Festival d’Annecy, notre sélection de 16 courts-métrages à voir en ligne

Ce lundi 15 juin 2020,  le Festival international du film d’animation d’Annecy aurait dû prendre place dans la « Venise des Alpes » et fêter ses 60 ans d’existence.

Cette année, comme beaucoup d’autres festivals, il se tiendra en ligne. On vous invite d’ailleurs à le suivre sur le web, le festival étant accessible à tous pour 15 euros.

Pour accompagner l’évènement, nous avons décidé de diffuser quelques perles du court, accessibles en ligne, programmées à Annecy de 2002 à aujourd’hui.

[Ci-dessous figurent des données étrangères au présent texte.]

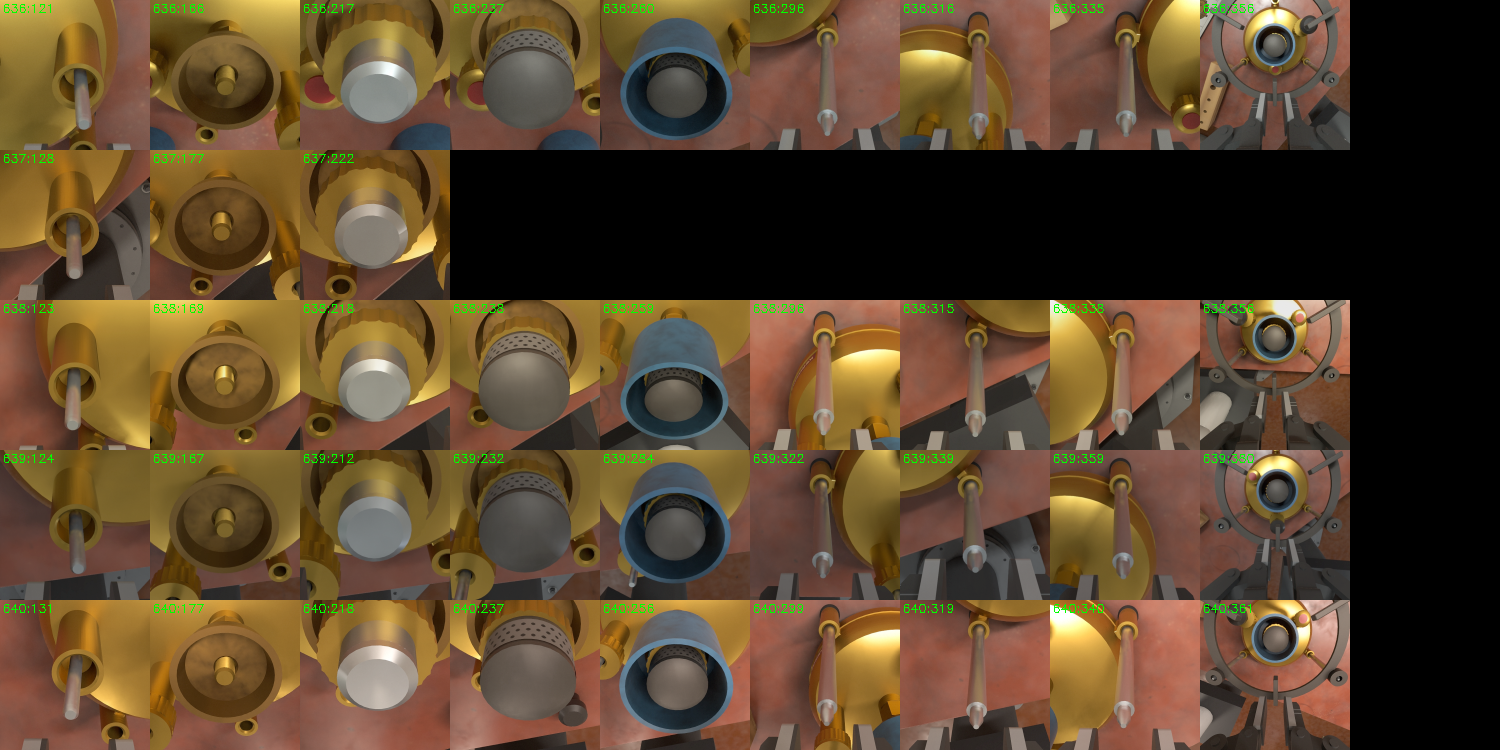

Les 16 courts-métrages retenus seront partagés sur notre site et sur nos réseaux, à raison d’un film par jour, du 15 au 30 juin, dates auxquelles le festival se tiendra cette année virtuellement.

 

JOUR 16 : Atama Yama, Koji YAMAMURA, 2002, Japon

Le dicton « Il n’y a pas de petites économies » est poussé à l’extrême dans cette adaptation étonnante et drôle du rakugo japonais « Ataya Yama ». Un vieillard avare se retrouve avec un cerisier sur la tête après avoir mangé des noyaux de cerises afin de ne rien gaspiller…Une situation insolite avec un dénouement inattendu font de ce court métrage d’animation primé du Cristal d’Anneyc en 2003 un vrai moment de pur plaisir.


JOUR 15 : Overtime, Oury ATLAN, Thibaut BERLAND, Damien FERRIÉ, 2004, France

Réalisé par trois anciens de Supinfocom, « Overtime » se partage entre nostalgie, poésie et mélancolie. Film-hommage à Jim Henson, le créateur des Muppets, ce court métrage bicolore orchestre, le temps de quelques partitions kletzmer, un réjouissant ballet chorégraphique en images de synthèse. « Overtime » renvoie l’homme à son côté obscur en même temps qu’il inscrit avec rythme les mouvements de pantins-amphibiens dans la postérité d’une fable graphique.


JOUR 14 : KJFG n°5, Alexey ALEKSEEV, 2007, Hongrie

« KJFG n°5 » est une animation musicale absurde mettant en scène nos amis, les animaux des bois. Lauréat du prix SACEM de la musique originale au Festival d’Annecy en 2008, ce sketch hongrois épatant laisse un air ridicule dans la tête et un sourire joyeux sur les lèvres.


JOUR 13 : Slavar, Hanna HEILBORN, David ARONOWITSCH, 2008, Suède

Documentaire animé sur l’esclavage infantile au Soudan, « Slavar » de Hanna Heilborn et de David Aronowitsh a remporté en 2009 le Prix Unicef ainsi que le prestigieux Cristal d’Annecy. À partir d’une interview, le court métrage retrace la triste histoire d’Abuk, 9 ans et de Machiek, 15 ans, anciens esclaves d’une milice militaire soudanaise.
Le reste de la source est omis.